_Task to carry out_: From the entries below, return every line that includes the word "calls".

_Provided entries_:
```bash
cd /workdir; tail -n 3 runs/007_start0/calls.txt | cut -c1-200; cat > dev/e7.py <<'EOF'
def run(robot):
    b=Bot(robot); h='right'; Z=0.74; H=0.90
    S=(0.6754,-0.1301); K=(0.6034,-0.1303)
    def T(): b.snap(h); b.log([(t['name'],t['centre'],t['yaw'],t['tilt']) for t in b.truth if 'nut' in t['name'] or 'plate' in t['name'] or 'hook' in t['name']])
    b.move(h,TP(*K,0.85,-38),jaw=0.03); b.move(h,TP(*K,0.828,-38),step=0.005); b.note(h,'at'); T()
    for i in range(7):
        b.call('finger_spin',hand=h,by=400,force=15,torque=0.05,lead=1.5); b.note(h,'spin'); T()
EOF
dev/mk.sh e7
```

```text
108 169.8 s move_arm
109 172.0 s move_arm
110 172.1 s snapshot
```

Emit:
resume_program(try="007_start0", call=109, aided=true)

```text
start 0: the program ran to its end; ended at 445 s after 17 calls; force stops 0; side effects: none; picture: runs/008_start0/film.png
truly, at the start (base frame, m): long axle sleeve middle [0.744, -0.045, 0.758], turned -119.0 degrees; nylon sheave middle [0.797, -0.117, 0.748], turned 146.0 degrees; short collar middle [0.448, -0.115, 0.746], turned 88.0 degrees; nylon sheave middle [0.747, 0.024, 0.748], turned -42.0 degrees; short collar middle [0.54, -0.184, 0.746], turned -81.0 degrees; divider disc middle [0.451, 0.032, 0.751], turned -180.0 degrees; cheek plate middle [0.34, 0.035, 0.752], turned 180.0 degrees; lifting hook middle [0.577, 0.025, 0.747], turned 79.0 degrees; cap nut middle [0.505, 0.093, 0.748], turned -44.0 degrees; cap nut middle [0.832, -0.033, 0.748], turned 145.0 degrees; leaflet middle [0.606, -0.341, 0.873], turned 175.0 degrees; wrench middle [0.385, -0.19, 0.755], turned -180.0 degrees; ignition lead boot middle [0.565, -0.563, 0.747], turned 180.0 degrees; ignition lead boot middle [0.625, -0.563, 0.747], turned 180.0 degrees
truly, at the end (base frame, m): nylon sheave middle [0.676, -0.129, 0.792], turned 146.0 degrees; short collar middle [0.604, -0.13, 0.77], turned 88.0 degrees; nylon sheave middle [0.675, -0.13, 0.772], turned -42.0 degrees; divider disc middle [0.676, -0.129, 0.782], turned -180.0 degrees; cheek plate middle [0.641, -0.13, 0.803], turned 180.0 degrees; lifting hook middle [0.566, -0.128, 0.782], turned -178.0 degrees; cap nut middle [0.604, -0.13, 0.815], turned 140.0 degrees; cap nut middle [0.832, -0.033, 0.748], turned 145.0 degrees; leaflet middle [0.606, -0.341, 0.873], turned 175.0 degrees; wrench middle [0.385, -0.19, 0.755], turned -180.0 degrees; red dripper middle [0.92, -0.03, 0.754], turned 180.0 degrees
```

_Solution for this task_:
cd /workdir; tail -n 3 runs/007_start0/calls.txt | cut -c1-200; cat > dev/e7.py <<'EOF'
start 0: the program ran to its end; ended at 445 s after 17 calls; force stops 0; side effects: none; picture: runs/008_start0/film.png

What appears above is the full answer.